Anti-war, anti-nuclear,
anti-radiation, anti-everything
Following the first use of
nuclear weapons to end WWII many people were horrified by the new force that
had been unleashed. Shortly after WWII
President Eisenhower unveiled the peaceful atom program, with the hope of
providing cheap clean energy throughout America. However, the cold war developed into an insane
nuclear arsenal race based on the principal of Mutually Assured
Destruction. The peaceful atom took a
back seat to the explosive one--way back.
This was a deplorable time in the history of our country. Throughout the world many organizations arose
in opposition to nuclear weapons and the entire MAD concept. While it has taken some time, we are now in
the process of reversing the decisions of that time.
Unfortunately, many people and
organizations tend to confuse nuclear weapons, nuclear power and the peaceful
uses of low level radiation. While they
might realize these are distinct fields, the perception of risk is lumped under
radiation. And, more specifically,
man-made radiation. As mentioned in the
chapter on risks, our current cultural bias places far more risks on anything
man-made. We love organic. This is somewhat ironic, given that our
lifespan has doubled on the basis of man-made materials.
In the 60s and the 70s this
blurring of the risks became very popular.
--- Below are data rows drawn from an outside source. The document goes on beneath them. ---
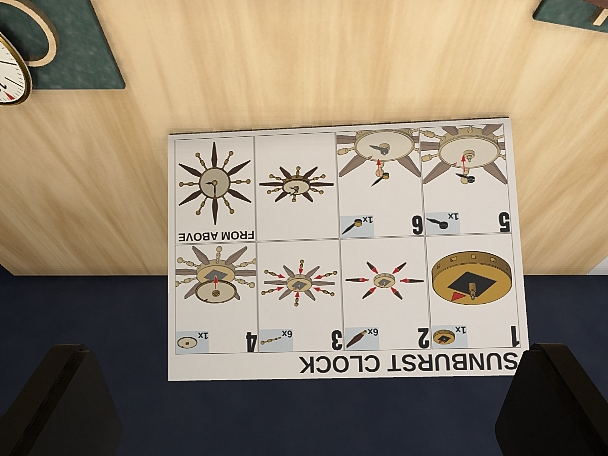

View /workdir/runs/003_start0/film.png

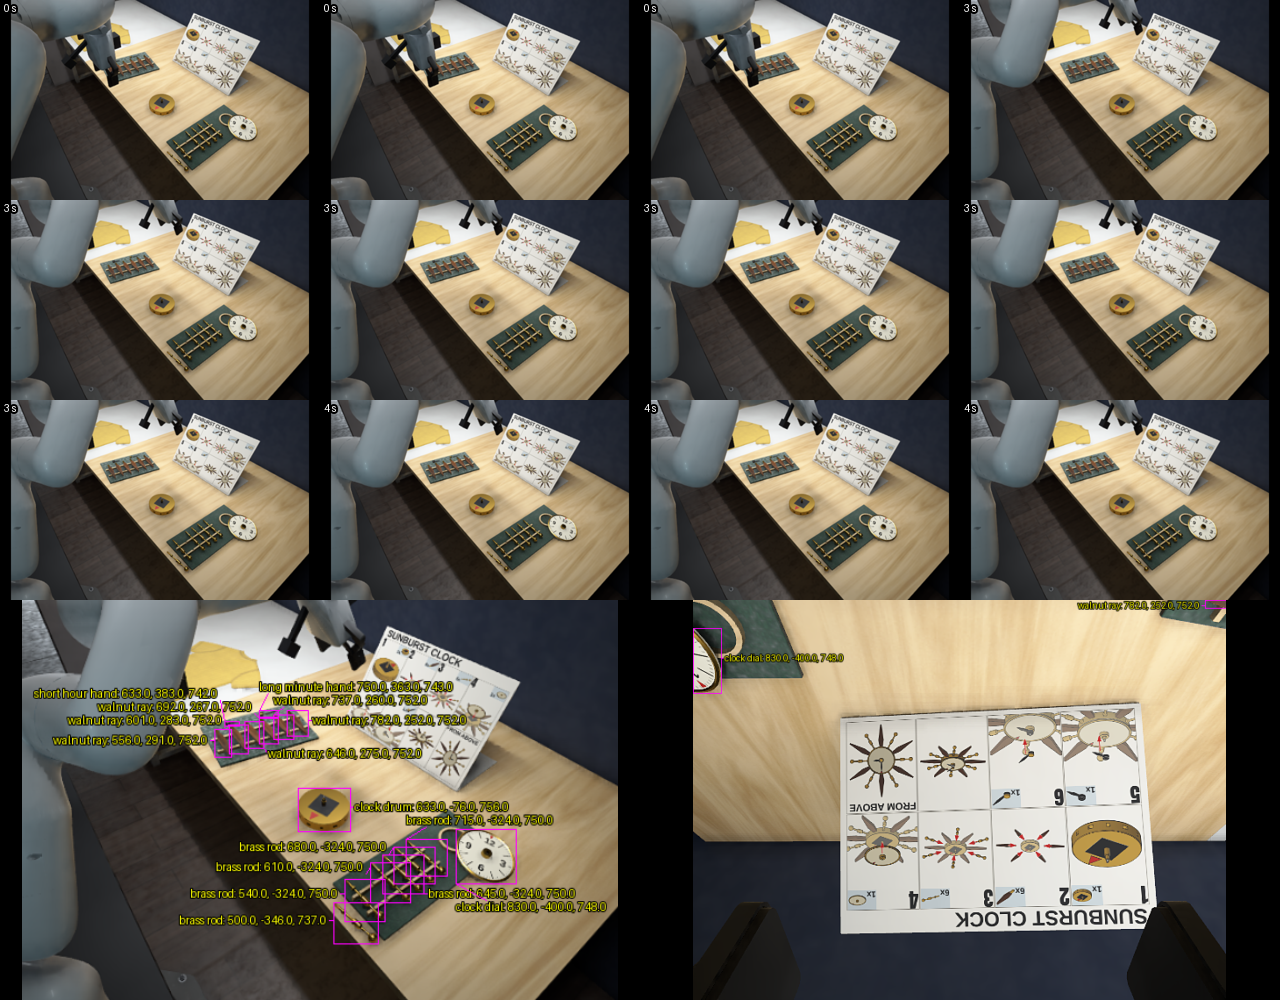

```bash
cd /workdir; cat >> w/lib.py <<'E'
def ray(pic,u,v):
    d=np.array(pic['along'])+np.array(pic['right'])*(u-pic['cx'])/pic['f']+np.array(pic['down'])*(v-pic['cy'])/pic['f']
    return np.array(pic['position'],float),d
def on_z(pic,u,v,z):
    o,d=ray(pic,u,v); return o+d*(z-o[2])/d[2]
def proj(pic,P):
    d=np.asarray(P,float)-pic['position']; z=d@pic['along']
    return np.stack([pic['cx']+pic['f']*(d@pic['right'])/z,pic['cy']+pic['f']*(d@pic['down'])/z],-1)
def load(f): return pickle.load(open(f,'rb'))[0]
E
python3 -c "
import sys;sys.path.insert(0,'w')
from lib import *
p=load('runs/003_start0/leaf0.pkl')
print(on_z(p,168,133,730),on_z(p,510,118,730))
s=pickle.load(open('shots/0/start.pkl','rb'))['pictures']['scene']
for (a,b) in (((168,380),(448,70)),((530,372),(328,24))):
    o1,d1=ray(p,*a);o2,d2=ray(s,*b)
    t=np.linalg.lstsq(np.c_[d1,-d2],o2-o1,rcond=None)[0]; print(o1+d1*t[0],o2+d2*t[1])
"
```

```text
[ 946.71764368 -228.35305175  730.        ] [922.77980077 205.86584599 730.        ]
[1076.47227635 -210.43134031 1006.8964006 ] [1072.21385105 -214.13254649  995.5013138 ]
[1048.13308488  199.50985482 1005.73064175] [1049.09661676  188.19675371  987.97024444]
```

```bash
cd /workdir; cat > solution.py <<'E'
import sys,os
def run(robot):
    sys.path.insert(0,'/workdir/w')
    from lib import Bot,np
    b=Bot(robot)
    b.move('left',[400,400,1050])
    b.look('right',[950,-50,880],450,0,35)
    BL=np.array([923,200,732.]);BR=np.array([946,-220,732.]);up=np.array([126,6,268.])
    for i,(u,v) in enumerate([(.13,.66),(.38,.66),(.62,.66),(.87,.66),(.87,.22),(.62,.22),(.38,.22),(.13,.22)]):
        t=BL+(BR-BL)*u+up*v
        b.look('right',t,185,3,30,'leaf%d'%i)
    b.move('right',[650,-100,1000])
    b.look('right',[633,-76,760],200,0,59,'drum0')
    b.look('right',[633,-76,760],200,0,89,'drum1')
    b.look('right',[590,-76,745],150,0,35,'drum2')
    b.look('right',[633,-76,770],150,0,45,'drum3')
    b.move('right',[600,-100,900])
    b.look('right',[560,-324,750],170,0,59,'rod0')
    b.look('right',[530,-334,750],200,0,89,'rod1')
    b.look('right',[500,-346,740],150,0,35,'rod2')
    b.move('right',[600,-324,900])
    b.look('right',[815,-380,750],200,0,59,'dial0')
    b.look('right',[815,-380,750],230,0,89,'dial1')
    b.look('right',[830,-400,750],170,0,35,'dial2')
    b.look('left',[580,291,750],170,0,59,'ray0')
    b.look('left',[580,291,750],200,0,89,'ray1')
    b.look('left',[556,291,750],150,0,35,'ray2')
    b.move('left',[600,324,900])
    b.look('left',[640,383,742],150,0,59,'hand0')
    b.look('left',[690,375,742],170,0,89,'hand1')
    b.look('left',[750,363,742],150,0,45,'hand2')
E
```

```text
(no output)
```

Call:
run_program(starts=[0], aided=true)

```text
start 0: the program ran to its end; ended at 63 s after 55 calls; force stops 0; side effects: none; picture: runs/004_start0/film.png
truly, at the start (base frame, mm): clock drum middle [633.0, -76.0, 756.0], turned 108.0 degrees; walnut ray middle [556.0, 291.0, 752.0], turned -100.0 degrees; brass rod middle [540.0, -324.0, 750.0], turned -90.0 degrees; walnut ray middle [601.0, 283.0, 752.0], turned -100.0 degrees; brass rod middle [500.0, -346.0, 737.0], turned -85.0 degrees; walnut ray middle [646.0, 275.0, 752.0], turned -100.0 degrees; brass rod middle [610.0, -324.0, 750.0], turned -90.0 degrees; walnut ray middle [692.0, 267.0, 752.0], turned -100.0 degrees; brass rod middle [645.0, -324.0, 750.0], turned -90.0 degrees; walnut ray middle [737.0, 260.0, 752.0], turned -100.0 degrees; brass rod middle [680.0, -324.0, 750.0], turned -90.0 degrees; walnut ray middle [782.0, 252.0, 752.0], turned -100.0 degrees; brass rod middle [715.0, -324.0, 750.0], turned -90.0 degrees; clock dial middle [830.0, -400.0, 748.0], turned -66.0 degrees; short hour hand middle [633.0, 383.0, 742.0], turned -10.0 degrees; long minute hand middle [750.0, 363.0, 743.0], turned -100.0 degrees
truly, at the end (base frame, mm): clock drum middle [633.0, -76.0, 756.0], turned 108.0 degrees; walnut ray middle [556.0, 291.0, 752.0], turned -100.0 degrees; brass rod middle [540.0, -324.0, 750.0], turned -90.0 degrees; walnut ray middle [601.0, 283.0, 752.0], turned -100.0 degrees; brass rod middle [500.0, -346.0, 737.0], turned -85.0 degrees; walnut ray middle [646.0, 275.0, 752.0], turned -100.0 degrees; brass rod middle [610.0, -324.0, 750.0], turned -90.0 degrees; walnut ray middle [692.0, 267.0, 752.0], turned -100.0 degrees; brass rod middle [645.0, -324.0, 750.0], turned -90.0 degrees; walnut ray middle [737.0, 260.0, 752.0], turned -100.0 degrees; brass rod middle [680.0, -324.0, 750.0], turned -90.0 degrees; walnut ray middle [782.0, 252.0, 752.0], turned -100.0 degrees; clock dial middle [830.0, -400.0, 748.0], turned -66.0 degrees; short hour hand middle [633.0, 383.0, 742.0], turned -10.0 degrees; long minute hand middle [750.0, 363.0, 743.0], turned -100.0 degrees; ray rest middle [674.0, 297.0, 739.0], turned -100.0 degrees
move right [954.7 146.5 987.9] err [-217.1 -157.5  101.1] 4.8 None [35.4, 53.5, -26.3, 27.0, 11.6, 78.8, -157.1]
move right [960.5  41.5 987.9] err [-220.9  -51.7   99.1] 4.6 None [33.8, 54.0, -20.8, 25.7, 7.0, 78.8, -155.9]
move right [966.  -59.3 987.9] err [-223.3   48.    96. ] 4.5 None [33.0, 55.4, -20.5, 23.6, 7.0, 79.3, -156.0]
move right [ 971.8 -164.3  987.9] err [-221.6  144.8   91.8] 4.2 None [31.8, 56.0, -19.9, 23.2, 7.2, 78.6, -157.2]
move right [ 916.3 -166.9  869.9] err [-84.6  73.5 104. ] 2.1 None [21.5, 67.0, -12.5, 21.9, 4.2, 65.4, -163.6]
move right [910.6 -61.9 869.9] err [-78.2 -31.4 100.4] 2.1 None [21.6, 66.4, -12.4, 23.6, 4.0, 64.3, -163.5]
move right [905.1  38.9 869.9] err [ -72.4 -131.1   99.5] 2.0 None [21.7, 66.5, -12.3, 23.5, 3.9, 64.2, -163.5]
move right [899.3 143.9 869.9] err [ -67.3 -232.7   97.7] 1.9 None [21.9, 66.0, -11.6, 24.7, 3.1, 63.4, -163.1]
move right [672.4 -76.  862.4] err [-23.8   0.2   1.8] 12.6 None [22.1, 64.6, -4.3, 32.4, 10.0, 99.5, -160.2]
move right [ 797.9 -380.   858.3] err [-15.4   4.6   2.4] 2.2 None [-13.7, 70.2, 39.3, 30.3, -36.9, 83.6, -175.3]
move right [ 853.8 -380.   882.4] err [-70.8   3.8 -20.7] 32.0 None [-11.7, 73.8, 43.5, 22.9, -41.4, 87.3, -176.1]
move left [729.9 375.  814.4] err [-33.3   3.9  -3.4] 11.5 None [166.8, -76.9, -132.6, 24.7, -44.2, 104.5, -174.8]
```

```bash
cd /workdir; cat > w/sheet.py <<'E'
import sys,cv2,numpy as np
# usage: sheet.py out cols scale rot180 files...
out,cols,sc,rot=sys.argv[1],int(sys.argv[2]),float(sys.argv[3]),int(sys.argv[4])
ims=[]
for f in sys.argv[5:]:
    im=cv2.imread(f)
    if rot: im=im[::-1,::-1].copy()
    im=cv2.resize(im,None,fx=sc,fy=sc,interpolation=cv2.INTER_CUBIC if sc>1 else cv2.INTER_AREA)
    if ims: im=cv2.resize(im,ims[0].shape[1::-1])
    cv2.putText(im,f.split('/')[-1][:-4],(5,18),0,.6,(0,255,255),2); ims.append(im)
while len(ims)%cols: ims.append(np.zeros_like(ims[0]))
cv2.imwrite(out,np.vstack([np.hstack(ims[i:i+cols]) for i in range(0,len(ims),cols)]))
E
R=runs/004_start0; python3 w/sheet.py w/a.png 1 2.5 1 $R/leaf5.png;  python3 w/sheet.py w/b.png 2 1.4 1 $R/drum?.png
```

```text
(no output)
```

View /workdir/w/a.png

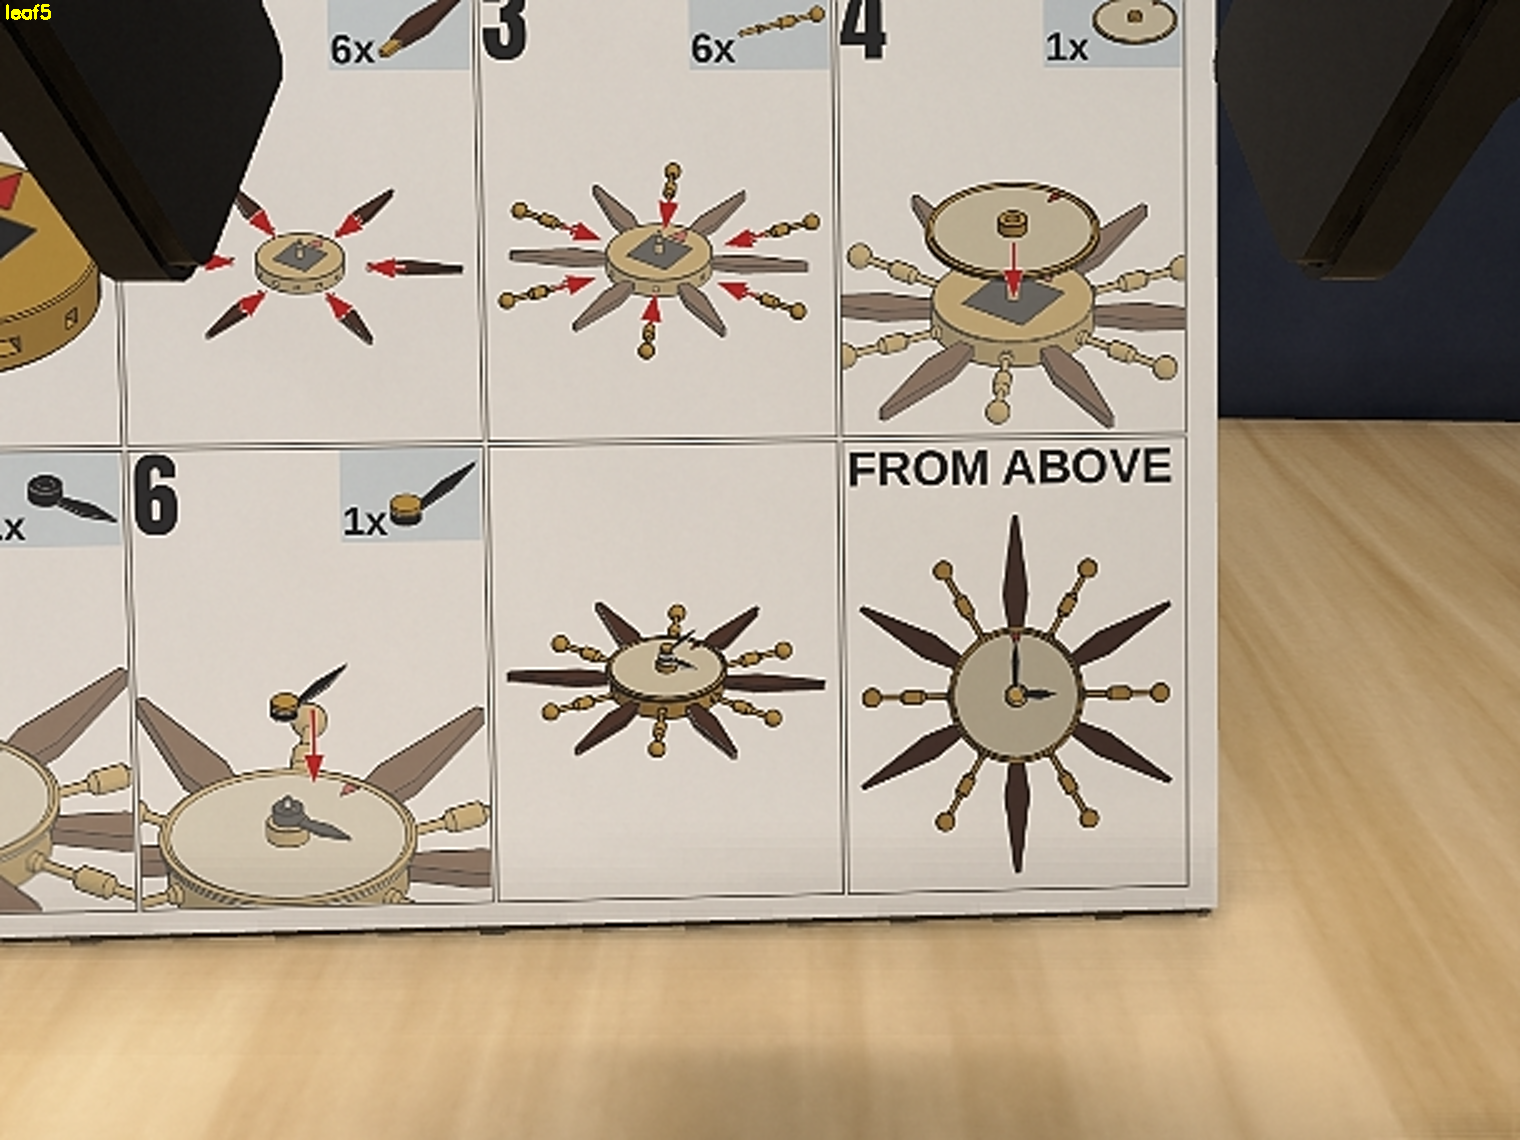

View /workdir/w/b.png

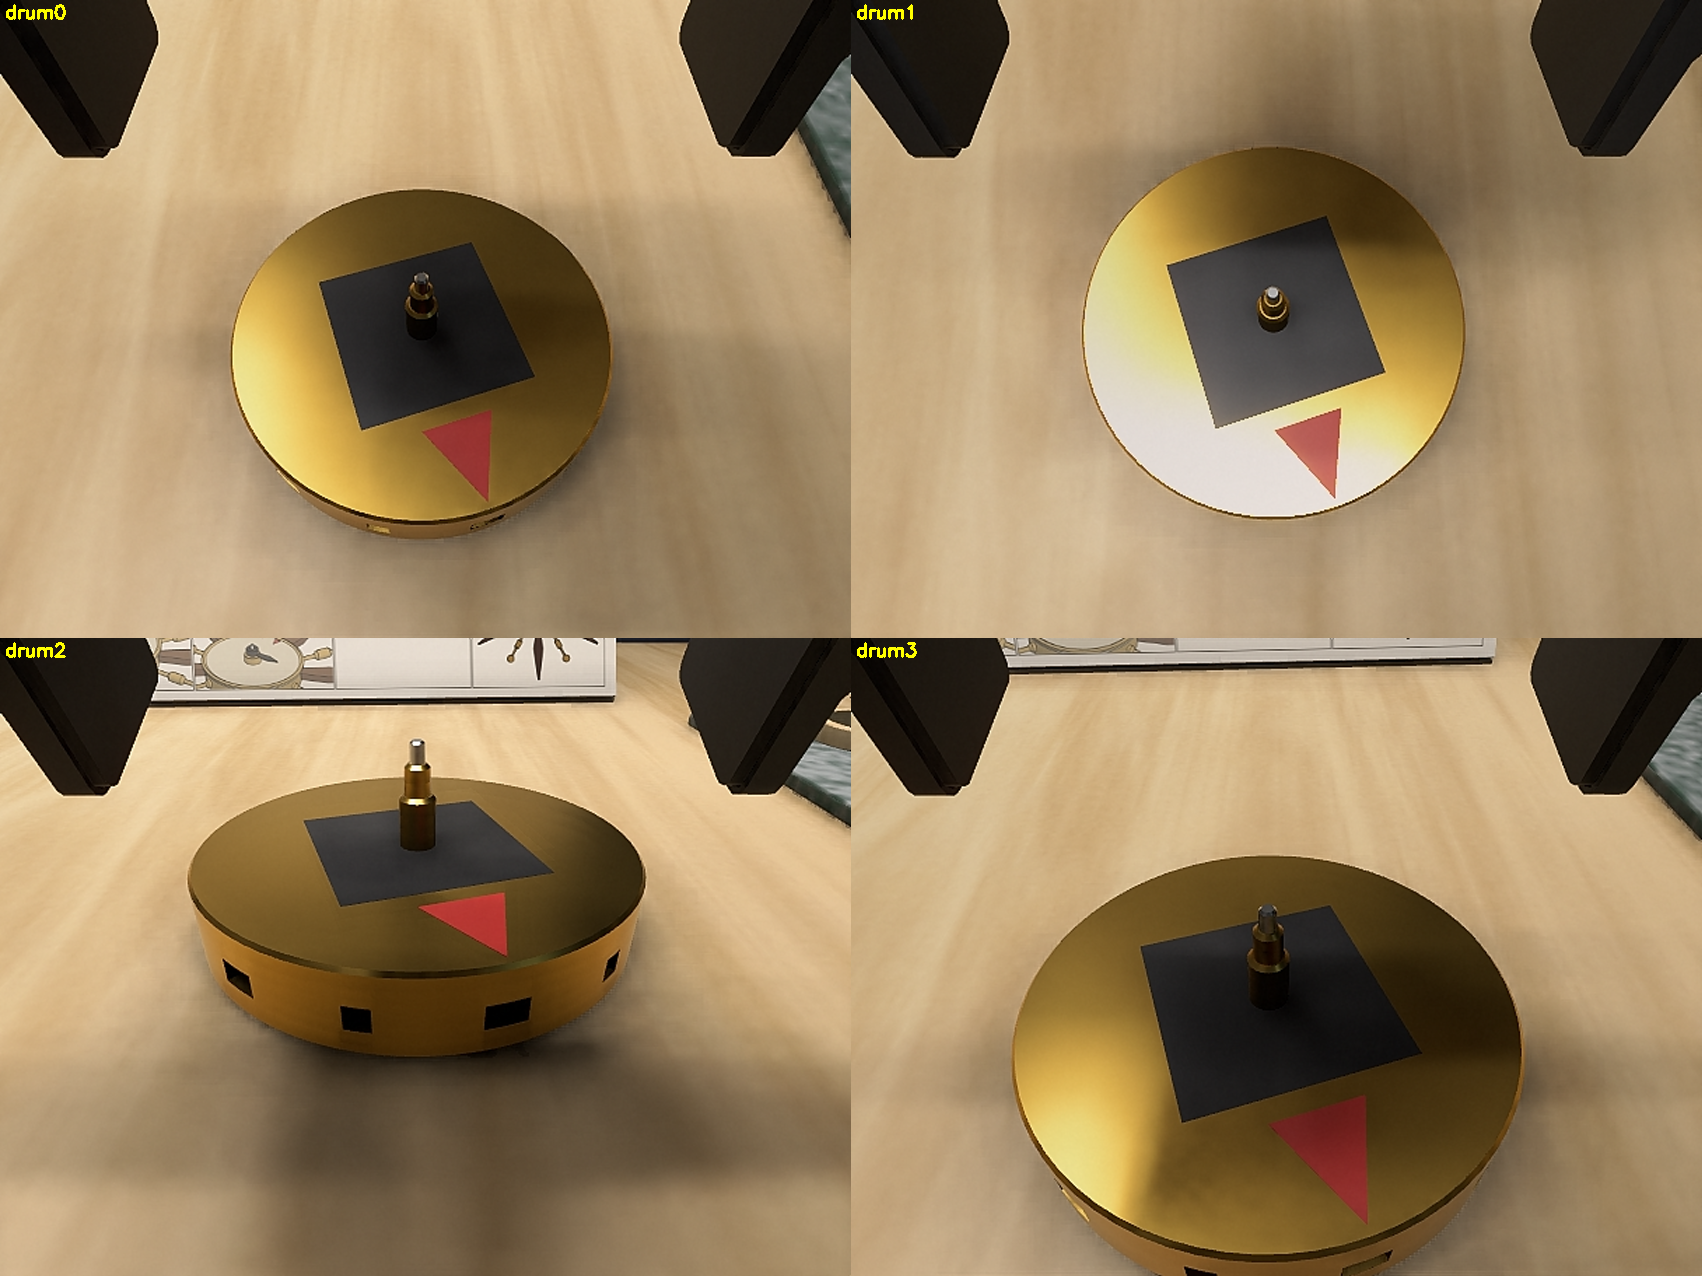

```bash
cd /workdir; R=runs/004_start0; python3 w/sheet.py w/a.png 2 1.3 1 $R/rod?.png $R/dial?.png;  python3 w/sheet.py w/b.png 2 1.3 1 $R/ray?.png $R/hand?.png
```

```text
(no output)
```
Personalities and stars who were know to be anti-war (especially the
Vietnam War) took up the cry of "No More Nukes." While initially aimed at nuclear weapons,
this slogan passed over to the field of nuclear power. Stars like Jane Fonda and Crosby, Stills,
Nash and Young, who were logically opposed to nuclear weapons, were illogically
opposed to nuclear power. They had an
irrational fear of all things radioactive and their potential harm. The public outcry from this radiation-phobia-induced
mass hysteria helped end the growth of nuclear power in America, which these
same zealots probably saw as a victory.
What it produced was an exponential growth in our burning of fossil
fuels with the destruction of millions of acres of pristine land for coal
mining,a rise in the morbidity and mortality of chronic lung disease, and the acceleration of global warming.
What a victory.
I think the people caught up in
these phobic movements had their heart in the right place, but I have my doubts
about some of the organizations.
Charitable organizations are businesses.
They value growth, power, influence, money and whatever their cause
célèbre. Organizations like the Sierra
club and Greenpeace have raised a lot of rent money preaching the horrors of
all things radioactive. These are not
dumb people. They must have volunteers
or staff people smart enough to realize that calculating or propagating the
statement that 53,000 Americans would get cancer from Chernobyl is not only
clearly stupid, but scientifically and morally corrupt. No American is going to get cancer from
Chernobyl, any more than they are from the same dose in a bottle of salad oil.
Natural radiation levels on earth range from below 1 mSv to
over 280 mSv per year, and humans have been doing just fine in these exposures
for eons with no detectable health effects.
The greenies would encourage you to fear a potential dose of 3 or 4 mSv
from a manmade source such as a power plant or waste facility, because they
know you will support and contribute to those trying to alleviate that which
you fear. There is no reason to fear low level irradiation, and no reason to spend valuable resources trying to eliminate it or "protect" ourselves from it. Man exist because low level radiation makes it possible. It is an essential nutrient.